Assume $\{\alpha_1,\cdots\alpha_n\},\{\epsilon_1,\cdots,\epsilon_n\} $ are both orthonormal basis of Euclidean Space $V$. Consider the matrix $$A=(\cos\langle\alpha_i,\epsilon_j\rangle)_{n\times n}$$ $\langle\alpha_i,\epsilon_j\rangle$ denotes the angle between $\alpha_i,\epsilon_j$.
Prove 1. A is orthogonal. 2. Every orthogonal matrix can express as the form of $A$.

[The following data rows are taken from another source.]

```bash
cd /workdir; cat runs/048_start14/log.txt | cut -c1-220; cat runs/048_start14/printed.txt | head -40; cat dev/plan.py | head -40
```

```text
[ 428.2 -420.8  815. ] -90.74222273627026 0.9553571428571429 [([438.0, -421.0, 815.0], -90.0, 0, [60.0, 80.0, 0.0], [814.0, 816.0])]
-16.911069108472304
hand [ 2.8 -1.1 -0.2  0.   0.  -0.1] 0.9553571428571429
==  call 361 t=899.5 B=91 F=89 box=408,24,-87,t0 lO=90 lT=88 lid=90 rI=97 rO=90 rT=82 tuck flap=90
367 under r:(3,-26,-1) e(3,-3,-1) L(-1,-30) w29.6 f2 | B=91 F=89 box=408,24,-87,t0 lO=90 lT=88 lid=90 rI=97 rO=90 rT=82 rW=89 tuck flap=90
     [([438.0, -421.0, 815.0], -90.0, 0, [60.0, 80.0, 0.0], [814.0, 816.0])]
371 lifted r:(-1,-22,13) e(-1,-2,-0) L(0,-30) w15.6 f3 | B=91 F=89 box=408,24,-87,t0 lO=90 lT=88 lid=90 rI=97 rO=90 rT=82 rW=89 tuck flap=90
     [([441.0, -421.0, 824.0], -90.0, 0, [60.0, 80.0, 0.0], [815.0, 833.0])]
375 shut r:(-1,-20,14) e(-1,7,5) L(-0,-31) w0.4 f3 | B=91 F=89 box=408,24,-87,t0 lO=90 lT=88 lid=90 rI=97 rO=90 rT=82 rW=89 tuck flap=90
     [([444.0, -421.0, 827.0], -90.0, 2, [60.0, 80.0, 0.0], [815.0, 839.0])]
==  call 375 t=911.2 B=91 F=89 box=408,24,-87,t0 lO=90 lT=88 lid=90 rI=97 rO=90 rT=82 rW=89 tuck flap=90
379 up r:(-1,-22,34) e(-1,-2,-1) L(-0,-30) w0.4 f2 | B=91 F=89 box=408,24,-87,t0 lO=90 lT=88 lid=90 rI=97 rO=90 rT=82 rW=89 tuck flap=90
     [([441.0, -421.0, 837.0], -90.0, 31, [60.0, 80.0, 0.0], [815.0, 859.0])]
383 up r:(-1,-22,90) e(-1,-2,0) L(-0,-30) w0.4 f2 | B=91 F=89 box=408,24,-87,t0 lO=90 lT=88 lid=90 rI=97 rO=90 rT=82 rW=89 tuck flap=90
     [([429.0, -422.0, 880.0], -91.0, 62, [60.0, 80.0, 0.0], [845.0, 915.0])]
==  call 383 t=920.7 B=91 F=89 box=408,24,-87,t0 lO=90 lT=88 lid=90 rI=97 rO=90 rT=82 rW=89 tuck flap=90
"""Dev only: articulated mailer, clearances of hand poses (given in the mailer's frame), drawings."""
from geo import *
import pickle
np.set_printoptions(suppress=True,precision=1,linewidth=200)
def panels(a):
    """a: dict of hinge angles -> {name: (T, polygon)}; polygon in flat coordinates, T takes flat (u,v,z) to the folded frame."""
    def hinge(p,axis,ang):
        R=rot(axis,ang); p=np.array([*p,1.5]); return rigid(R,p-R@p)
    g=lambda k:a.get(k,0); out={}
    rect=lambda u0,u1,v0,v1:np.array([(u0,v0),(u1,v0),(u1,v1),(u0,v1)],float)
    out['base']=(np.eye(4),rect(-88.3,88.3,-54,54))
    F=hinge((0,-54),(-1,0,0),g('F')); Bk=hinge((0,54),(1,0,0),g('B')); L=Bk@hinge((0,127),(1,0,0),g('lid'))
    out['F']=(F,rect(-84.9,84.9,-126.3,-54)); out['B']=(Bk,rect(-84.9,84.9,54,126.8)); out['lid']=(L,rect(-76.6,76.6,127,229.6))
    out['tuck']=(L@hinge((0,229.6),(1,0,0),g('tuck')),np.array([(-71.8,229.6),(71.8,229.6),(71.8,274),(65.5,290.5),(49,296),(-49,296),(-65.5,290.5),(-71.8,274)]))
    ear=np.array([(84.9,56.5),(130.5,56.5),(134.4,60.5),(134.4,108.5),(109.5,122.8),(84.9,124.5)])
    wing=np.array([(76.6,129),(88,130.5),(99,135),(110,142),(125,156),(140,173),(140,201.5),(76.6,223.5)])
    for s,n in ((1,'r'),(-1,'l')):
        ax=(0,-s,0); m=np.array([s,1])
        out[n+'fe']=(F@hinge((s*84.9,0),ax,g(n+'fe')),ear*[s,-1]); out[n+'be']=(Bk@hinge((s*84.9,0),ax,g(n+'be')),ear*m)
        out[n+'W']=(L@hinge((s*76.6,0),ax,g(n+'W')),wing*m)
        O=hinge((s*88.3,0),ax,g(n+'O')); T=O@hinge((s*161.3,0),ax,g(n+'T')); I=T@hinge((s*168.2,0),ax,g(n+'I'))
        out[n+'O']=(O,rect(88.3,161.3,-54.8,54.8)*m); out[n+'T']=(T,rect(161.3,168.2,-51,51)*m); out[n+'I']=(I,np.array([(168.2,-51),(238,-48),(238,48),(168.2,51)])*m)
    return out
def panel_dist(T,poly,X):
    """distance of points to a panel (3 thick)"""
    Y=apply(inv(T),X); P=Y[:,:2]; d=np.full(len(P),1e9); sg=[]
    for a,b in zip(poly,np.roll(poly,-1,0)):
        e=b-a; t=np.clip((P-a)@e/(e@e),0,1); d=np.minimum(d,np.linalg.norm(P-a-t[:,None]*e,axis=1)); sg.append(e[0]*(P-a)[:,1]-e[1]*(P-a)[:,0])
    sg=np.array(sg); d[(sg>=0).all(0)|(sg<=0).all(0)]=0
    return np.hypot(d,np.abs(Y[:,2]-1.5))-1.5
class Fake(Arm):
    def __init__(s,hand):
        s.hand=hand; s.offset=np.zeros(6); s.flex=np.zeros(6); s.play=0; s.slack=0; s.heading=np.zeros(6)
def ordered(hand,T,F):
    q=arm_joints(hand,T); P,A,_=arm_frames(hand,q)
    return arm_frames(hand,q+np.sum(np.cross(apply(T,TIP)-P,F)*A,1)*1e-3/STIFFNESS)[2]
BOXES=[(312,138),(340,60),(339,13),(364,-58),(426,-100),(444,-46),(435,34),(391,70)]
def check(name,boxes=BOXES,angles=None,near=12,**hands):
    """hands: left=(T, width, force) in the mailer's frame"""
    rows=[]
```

i.e prove $$\cos\langle\alpha_i,\epsilon_1\rangle\cdot \cos\langle\alpha_j,\epsilon_1\rangle+\cos\langle\alpha_i,\epsilon_2\rangle\cdot\cos\langle\alpha_j,\epsilon_2\rangle+\\ \cdots+\cos\langle\alpha_i,\epsilon_n\rangle\cdot\cos\langle\alpha_j,\epsilon_n\rangle=0$$ for $i\ne j$.
And
$$\cos\langle\alpha_i,\epsilon_1\rangle\cdot \cos\langle\alpha_j,\epsilon_1\rangle+\cos\langle\alpha_i,\epsilon_2\rangle\cdot\cos\langle\alpha_j,\epsilon_2\rangle+\\ \cdots+\cos\langle\alpha_i,\epsilon_n\rangle\cdot\cos\langle\alpha_j,\epsilon_n\rangle=1$$ for $i=j$.
How to deal with the sum?
Hint. The cosine of the angle between two unit vectors $u$ and $v$ is just their dot product, i.e. $u^Tv$. So, if $P$ is the augmented matrix containing the $\alpha_j$s as columns and $Q$ is the augmented matrix containing the $\varepsilon_j$s as columns, then $A=P^TQ$.
For the second part, take $Q=A$ with an appropriate $P$.